7. En premier lieu, si le juge des référés, saisi sur le fondement de l'article L. 521-3 du code de justice administrative, peut prescrire, à des fins conservatoires ou à titre provisoire, toutes mesures autres que celles régies par les articles L. 521-1 et L. 521-2 du code de justice administrative, notamment sous forme d'injonctions adressées tant à des personnes privées que, le cas échéant, à l'administration, à condition que ces mesures soient utiles et ne se heurtent à aucune contestation sérieuse, une demande tendant à prendre des mesures réglementaires, y compris d'organisation des services placés sous son autorité, n'est pas au nombre de celles qui peuvent être présentées au juge des référés sur le fondement de l'article L. 521-3 du code de justice administrative, eu égard à l'objet de ces dispositions et aux pouvoirs que le juge des référés tient des articles L. 521-1 et L. 521-2 du même code. Il s'ensuit que les conclusions de Mme C épouse B tendant à ordonner au préfet de l'Essonne de faire cesser l'inégal accès à la préfecture pour déposer une demande de titre de séjour et la rupture de continuité du service public ne peuvent qu'être rejetées.

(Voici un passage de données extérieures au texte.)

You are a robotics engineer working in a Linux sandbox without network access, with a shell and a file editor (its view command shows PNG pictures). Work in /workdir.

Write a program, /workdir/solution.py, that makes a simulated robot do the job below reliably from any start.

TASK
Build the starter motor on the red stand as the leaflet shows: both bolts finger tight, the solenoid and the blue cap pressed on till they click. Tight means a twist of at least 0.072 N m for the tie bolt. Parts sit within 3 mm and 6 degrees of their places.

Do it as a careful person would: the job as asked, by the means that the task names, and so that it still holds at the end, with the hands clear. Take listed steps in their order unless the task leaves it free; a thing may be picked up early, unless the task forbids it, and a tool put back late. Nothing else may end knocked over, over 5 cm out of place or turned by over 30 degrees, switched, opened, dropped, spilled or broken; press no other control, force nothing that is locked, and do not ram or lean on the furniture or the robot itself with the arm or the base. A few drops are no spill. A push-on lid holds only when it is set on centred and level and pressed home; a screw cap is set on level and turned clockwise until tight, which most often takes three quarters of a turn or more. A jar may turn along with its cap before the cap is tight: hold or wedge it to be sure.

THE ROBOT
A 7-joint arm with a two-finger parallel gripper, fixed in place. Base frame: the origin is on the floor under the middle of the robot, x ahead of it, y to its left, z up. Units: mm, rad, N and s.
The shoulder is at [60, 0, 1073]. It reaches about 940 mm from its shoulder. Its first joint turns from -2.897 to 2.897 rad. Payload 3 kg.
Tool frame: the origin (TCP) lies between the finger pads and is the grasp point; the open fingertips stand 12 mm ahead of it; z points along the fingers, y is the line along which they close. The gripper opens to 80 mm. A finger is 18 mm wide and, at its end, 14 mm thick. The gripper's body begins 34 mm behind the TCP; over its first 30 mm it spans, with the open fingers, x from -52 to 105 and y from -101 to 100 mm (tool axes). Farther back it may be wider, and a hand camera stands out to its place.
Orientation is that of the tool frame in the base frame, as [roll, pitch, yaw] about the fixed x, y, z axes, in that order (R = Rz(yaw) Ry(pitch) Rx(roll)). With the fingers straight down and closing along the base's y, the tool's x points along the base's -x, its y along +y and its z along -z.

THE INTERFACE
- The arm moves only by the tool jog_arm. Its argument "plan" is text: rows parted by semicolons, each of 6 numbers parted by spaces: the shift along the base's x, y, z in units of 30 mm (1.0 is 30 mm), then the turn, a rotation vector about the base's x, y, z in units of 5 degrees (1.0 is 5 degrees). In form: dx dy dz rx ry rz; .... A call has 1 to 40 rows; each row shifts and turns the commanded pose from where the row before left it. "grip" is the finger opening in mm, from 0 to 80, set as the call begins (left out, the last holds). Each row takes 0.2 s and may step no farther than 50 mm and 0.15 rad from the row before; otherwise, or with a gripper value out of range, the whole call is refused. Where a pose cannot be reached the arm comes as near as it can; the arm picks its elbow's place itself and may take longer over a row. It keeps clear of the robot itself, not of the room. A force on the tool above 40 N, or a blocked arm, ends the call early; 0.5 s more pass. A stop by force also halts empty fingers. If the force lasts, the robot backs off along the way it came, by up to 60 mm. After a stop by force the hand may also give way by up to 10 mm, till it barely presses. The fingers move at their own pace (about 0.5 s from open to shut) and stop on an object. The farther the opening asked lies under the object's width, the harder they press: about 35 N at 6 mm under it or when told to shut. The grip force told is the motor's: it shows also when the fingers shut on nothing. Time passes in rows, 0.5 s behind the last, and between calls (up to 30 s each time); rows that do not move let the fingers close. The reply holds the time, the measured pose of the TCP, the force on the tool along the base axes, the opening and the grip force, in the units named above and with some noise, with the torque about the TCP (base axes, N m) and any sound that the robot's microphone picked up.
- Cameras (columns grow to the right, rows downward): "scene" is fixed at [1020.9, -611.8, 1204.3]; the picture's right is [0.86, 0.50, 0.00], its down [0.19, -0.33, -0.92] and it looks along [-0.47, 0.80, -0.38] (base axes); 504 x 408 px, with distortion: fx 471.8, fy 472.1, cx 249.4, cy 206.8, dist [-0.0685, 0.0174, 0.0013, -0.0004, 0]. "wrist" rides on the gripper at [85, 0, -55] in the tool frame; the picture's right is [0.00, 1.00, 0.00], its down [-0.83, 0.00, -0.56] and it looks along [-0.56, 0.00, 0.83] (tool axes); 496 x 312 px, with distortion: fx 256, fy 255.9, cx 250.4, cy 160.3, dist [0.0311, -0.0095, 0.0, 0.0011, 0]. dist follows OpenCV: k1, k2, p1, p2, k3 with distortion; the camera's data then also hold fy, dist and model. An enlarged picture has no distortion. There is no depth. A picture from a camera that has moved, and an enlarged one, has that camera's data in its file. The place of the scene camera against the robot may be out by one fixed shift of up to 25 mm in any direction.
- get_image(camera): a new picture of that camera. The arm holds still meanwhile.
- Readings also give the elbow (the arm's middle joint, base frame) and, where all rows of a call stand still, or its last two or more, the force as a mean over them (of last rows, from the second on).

8. En second lieu, Mme C épouse B a déposé le 8 janvier 2024 une demande de renouvellement de son titre de séjour " vie privée et familiale " auprès de la préfecture de l'Essonne. L'enregistrement de son dossier n'a pu aboutir et a fait l'objet d'un classement sans suite par la préfecture de l'Essonne le 15 janvier suivant au motif tiré de ce que la requérante a déposé une demande de " modification en cours ". Par suite, et dès lors que la requérante n'établit pas qu'elle aurait déposé une nouvelle demande postérieure à cette décision, le prononcé d'une mesure d'injonction se heurte à l'exécution de la décision de classement prise par le préfet de l'Essonne à laquelle elle ne saurait faire obstacle en vertu des termes mêmes de l'article L. 521-3 précité.
9. Il résulte de ce qui précède que la requête de Mme C épouse B doit être rejetée, en toutes ses conclusions, y compris celles relatives aux fins d'injonction et d'astreinte ainsi que celles tendant à l'application des dispositions de l'article L.761-1 du code de justice administrative.
O R D O N N E :
Article 1er : La requête de Mme C épouse B est rejetée.
Article 2 : La présente ordonnance sera notifiée à Mme A C épouse B.
Copie en sera adressée à la préfète de l'Essonne.
Fait à Versailles, le 29 mars 2024.
Le juge des référés,
signé
P. Fraisseix
La République mande et ordonne au ministre de l'intérieur et des Outre-mer en ce qui le concerne ou à tous commissaires de justice à ce requis en ce qui concerne les voies de droit commun, contre les parties privées, de pourvoir à l'exécution de la présente décision.